Find the value of K for which the following equations have 2 roots: x^2 -3x +k help please.?

The equation x² - 3x + k = 0 has two roots.

Then, discriminant b² - 4ac > 0
(-3)² - 4(1)(k) > 0
9 - 4k > 0
-4k > -9
4k < 9
k < 9/4

An equation should have = somewhere so I
assume you mean x^2-3x+k=0.
There is not just one value of k so I assume
you mean the set of values of k.
This is where b^2-4ac>0 for different real roots. a=1,b=-3, c=k so
9-4k>0 which gives k<9/4.

Could be several answers?
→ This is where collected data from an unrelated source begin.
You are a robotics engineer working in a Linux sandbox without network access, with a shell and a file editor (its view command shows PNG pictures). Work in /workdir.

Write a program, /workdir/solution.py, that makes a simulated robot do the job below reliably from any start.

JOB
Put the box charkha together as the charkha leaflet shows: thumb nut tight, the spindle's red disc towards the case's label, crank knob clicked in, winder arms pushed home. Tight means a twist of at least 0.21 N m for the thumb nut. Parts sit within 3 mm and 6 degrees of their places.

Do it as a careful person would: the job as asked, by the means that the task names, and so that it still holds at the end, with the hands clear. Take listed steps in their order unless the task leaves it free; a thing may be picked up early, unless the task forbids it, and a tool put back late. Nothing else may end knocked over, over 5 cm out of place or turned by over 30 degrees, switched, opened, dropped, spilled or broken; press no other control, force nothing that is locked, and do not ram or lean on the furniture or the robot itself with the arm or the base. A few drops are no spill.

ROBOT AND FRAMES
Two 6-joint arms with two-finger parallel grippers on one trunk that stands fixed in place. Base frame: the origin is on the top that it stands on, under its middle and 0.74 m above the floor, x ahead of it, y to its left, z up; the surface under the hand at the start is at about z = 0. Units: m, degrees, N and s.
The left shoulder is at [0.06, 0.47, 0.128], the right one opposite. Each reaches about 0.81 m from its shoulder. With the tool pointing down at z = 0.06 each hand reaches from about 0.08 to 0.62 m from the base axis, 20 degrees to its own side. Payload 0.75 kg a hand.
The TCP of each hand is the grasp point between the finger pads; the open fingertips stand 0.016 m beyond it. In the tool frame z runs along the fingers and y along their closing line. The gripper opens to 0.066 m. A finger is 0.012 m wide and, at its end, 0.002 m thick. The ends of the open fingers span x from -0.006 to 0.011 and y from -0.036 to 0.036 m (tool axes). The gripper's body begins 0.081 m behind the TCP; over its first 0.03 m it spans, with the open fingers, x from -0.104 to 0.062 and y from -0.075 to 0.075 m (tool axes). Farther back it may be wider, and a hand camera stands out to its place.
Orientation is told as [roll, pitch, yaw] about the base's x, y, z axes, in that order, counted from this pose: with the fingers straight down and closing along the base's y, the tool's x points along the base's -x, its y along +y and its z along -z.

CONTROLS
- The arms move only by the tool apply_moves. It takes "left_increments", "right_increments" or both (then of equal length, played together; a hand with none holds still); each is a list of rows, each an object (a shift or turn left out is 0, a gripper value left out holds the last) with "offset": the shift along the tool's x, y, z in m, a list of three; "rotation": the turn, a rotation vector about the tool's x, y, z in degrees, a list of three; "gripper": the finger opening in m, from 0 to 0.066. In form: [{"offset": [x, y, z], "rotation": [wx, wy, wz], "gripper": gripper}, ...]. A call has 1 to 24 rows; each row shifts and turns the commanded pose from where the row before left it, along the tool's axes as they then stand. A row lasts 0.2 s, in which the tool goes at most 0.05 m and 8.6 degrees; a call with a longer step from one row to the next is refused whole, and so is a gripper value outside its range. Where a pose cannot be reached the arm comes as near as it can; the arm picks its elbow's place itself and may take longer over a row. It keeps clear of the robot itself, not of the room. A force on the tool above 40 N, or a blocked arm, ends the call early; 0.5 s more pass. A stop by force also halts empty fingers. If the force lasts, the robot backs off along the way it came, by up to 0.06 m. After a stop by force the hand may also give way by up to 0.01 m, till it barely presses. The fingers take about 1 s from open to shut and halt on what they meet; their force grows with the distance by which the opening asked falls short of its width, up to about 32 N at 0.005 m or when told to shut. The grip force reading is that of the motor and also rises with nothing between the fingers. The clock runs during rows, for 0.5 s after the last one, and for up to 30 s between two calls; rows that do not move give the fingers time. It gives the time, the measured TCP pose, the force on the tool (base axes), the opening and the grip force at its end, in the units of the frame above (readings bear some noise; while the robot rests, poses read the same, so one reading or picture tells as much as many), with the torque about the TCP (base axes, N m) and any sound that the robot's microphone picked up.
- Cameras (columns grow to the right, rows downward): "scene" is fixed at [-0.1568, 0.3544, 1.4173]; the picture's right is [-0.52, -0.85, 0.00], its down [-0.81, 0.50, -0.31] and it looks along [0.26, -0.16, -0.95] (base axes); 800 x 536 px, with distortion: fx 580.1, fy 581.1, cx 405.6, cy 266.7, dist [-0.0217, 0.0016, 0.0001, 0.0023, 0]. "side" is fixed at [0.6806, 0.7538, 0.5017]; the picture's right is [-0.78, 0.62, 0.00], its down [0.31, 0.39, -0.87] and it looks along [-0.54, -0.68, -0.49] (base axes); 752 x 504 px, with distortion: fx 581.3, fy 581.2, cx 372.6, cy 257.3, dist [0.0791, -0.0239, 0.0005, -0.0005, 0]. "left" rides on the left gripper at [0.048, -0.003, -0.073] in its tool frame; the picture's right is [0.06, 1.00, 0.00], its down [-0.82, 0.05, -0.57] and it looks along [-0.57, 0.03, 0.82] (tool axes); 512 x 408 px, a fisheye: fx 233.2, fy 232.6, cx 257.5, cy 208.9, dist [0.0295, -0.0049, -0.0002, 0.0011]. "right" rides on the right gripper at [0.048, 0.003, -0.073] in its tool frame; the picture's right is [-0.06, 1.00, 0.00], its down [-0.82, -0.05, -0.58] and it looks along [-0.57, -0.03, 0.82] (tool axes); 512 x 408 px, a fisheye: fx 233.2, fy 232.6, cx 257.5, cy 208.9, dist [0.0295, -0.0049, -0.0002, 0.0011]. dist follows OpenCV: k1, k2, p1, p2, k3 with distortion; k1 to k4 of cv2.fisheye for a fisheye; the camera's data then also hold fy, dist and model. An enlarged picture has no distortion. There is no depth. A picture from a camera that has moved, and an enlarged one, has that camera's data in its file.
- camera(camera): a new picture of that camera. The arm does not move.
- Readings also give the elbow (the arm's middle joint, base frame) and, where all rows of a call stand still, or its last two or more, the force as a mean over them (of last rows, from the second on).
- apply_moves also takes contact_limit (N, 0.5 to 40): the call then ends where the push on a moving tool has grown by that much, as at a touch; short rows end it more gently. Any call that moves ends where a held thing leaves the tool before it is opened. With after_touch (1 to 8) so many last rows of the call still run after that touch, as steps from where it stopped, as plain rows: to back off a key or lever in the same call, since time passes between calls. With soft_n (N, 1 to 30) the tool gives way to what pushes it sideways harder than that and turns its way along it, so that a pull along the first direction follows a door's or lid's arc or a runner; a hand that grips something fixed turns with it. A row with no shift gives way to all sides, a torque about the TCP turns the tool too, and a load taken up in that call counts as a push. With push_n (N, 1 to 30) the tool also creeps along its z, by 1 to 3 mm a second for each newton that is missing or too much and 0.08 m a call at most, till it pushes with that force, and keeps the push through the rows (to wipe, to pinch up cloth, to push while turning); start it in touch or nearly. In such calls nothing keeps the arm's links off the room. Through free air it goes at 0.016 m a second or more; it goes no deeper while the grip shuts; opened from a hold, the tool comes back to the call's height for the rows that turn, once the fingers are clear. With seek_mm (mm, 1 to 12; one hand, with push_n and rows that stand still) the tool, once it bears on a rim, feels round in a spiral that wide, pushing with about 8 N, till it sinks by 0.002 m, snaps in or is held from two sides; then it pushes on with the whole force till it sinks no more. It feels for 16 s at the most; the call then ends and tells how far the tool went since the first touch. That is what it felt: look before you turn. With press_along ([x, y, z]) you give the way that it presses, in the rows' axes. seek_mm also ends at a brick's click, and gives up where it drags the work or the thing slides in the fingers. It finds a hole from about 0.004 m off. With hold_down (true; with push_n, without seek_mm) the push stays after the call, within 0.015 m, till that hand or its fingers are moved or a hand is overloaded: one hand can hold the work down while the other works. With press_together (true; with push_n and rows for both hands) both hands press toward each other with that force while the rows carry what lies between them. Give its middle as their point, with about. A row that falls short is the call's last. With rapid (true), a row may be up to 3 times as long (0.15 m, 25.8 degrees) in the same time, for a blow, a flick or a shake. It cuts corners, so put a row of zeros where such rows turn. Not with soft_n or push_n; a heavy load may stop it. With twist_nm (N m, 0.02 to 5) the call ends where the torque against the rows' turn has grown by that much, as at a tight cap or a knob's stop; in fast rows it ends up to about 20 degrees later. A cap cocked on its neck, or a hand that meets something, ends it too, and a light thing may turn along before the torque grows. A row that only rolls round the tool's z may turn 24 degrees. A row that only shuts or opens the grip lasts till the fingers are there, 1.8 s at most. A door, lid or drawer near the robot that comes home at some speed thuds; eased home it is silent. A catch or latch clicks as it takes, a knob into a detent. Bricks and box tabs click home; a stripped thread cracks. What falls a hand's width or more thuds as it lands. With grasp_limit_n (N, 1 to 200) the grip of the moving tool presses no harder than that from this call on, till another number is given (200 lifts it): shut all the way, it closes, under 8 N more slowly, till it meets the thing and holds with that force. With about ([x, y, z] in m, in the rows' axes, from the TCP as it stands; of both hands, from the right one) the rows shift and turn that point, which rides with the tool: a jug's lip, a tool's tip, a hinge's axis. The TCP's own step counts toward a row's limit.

Any more information?

a = 1
b = -3
c = k

b^2 - 4ac
If negative = imaginary
b^2 - 4ac becomes (-3)^2 - 4*1*k
= 9 - 4k
k = 9/4

If k greater than 9/4 then discriminant negative = imaginary

let k = 9/4

x^2 - 3x + 9/4
solve for roots
x = (-b +/- sqrt(b^2-4ac))/2a
x = -(9/4) +/- sqrt (9 - 4*1*(9/4)) / 2
x = (-9/4) +- sqrt(9 - 9) / 2 = real roots

Answer: k less than 9/4 = real roots

let c = 10/4
x = (-10/4) +/- sqrt(9 - 4*1*(10/4)) / 2
x = (-10/4) +/- sqrt(9 - 10) / 2
sqrt (9-10) is negative causing roots = imaginary.

Answer: k greater than 9/4 makes the root imaginary.